Что до меня, то я скучал по прогонам реплик на латунной кровати мисс Фрост, но когда сознался в этом Элейн, она удивилась:
— С чего бы? Вроде мы там не обжимались.
Элейн нравилась мне все больше, пусть и только по-дружески; но даже в отчаянной попытке подбодрить друга не стоит перегибать палку.
— Ну это не потому, что мне не хотелось бы с тобой пообжиматься, — сказал я.
Мы сидели в ее спальне — как всегда, с открытой дверью; был субботний вечер, начало зимнего семестра. Это был уже новый, 1960 год, но мне все еще было семнадцать, а Элейн — шестнадцать. В академии Фейворит-Ривер шел вечерний киносеанс, и из окна спальни было видно, как мерцает свет проектора в новом спортзале, построенном в форме луковицы и соединенном со старым спортзалом, где зимой по выходным мы с Элейн часто смотрели матчи Киттреджа.

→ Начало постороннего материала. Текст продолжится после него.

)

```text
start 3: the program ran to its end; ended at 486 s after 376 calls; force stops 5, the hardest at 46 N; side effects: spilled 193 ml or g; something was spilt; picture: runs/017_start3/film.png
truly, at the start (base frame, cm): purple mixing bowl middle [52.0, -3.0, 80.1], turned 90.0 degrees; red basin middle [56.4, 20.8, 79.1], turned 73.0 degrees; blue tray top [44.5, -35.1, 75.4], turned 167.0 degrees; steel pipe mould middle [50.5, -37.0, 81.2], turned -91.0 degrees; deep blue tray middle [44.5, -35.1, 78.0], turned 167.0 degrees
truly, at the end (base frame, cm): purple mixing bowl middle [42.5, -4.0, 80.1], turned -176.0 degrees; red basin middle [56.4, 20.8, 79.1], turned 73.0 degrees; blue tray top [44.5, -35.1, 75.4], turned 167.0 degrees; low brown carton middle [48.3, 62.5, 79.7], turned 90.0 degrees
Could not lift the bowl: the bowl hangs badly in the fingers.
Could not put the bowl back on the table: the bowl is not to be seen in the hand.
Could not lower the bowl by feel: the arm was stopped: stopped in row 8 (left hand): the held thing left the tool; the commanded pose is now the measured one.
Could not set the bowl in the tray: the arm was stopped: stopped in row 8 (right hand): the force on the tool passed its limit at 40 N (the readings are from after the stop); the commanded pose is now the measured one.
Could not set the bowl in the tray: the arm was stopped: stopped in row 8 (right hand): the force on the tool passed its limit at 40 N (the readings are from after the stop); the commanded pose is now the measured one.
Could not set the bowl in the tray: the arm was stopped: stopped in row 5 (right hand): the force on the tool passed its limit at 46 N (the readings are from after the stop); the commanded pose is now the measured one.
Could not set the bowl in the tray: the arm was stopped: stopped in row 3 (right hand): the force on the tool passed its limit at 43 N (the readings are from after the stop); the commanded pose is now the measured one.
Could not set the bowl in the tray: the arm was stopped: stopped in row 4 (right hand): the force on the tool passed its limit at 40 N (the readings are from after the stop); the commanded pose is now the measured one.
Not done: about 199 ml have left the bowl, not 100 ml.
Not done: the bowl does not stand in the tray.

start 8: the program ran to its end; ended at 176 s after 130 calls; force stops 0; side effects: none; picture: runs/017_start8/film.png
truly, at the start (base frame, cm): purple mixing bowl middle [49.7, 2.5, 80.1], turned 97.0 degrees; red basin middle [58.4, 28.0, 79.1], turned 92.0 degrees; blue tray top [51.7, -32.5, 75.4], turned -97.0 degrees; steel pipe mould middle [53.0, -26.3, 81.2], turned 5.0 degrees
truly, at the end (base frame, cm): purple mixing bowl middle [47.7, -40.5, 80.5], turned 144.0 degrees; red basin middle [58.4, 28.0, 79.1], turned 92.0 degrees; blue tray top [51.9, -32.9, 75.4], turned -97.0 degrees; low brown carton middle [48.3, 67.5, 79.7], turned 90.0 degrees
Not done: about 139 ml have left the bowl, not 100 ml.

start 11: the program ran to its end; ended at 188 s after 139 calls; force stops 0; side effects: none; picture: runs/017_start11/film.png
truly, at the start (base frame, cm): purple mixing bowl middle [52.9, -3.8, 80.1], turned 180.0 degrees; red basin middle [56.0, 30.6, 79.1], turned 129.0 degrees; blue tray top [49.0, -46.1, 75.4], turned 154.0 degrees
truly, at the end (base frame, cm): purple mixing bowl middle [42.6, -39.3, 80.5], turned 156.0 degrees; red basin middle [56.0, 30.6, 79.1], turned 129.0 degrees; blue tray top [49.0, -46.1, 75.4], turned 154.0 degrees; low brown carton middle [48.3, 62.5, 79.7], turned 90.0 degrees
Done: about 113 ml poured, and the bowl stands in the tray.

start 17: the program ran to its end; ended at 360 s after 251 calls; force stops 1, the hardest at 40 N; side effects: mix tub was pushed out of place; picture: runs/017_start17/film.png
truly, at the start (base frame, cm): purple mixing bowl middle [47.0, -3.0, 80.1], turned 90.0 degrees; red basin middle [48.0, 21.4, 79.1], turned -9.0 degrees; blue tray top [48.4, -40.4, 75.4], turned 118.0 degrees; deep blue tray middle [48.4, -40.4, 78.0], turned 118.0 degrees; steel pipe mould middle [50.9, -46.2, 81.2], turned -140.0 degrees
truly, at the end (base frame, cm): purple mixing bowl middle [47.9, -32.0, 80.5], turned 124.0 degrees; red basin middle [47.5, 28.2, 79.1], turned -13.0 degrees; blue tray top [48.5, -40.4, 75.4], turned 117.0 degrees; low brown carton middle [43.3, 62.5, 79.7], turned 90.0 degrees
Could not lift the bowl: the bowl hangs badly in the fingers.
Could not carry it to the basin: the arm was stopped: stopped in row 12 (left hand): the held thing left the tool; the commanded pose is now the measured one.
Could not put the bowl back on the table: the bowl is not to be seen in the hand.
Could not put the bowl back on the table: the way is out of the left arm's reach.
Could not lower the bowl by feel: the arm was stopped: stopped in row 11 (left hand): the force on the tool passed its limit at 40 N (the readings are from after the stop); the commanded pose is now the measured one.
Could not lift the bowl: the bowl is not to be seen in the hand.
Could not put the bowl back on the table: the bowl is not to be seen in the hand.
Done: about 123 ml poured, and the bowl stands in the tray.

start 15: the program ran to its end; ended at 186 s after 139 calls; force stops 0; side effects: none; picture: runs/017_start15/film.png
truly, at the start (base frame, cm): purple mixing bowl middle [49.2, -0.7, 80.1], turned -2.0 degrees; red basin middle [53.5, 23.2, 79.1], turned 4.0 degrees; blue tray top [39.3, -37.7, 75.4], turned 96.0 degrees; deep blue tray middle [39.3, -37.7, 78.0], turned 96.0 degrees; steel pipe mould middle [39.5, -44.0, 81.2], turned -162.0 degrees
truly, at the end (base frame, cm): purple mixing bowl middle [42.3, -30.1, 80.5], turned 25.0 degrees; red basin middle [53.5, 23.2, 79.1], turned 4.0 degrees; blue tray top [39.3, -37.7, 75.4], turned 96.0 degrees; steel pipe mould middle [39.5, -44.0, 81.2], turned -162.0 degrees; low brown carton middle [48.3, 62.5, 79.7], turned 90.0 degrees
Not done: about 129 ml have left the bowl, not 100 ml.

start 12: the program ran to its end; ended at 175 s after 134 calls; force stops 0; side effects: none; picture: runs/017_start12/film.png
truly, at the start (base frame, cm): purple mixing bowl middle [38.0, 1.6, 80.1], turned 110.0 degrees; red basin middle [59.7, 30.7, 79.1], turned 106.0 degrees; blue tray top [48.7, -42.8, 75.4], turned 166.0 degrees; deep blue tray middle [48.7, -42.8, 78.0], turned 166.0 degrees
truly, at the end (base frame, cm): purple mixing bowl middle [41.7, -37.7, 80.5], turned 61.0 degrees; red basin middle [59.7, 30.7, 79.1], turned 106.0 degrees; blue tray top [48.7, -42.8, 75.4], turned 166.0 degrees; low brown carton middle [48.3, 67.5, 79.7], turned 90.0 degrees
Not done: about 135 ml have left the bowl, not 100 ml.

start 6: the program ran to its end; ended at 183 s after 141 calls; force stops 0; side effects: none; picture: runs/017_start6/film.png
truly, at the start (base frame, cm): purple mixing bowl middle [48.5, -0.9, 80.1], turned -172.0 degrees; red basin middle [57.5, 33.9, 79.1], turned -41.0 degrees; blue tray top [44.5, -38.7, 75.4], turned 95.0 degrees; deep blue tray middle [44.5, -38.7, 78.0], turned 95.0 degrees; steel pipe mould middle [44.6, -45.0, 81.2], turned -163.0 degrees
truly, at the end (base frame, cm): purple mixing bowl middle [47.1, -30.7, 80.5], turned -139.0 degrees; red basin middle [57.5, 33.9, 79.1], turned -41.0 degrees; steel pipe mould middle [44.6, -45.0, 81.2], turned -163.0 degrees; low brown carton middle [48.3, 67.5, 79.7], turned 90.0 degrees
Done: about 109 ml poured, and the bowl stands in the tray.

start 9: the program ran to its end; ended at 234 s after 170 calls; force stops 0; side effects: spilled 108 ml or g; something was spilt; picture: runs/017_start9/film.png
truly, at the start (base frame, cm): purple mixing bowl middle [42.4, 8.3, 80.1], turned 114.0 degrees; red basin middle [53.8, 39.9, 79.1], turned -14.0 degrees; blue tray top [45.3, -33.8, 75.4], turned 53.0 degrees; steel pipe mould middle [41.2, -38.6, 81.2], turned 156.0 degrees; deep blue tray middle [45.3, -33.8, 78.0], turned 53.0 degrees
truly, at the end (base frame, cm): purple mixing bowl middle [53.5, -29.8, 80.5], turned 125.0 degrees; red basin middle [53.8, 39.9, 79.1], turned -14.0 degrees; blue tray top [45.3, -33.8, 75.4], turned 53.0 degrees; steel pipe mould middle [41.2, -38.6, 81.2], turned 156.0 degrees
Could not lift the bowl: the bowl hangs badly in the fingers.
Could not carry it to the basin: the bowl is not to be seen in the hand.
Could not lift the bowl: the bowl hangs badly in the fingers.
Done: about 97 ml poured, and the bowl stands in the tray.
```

Но в эти выходные борцы уехали на соревнования куда-то на юг — в Лумис или в Маунт-Хермон.
Когда автобусы спортивной команды возвращались в академию, нам с Элейн было их видно из окна ее комнаты на пятом этаже. Даже в январский мороз, когда все окна были закрыты, крики мальчишек разносились по всему двору, отражаясь от стен общежитий. Борцы и прочие спортсмены относили свои вещи из автобусов в новый спортзал, где располагались раздевалка и душ. Если фильм еще шел, некоторые из них оставались в зале, чтобы посмотреть хотя бы конец.
Но этим субботним вечером показывали вестерн; только недоумок будет смотреть конец вестерна, не зная, что было в начале, — заканчиваются-то они все одинаково (всеобщей перестрелкой и неизбежным справедливым возмездием). Мы с Элейн спорили, останется ли Киттредж в зале досматривать вестерн — если, конечно, автобус приедет до окончания фильма.
— Киттредж не тупица, — сказала Элейн. — Не будет он зависать в зале, чтобы посмотреть последние пятнадцать минут лошадиной оперы.
(Элейн была невысокого мнения о вестернах и называла их лошадиными операми только в добром расположении духа; обычно же она именовала их самцовой пропагандой.)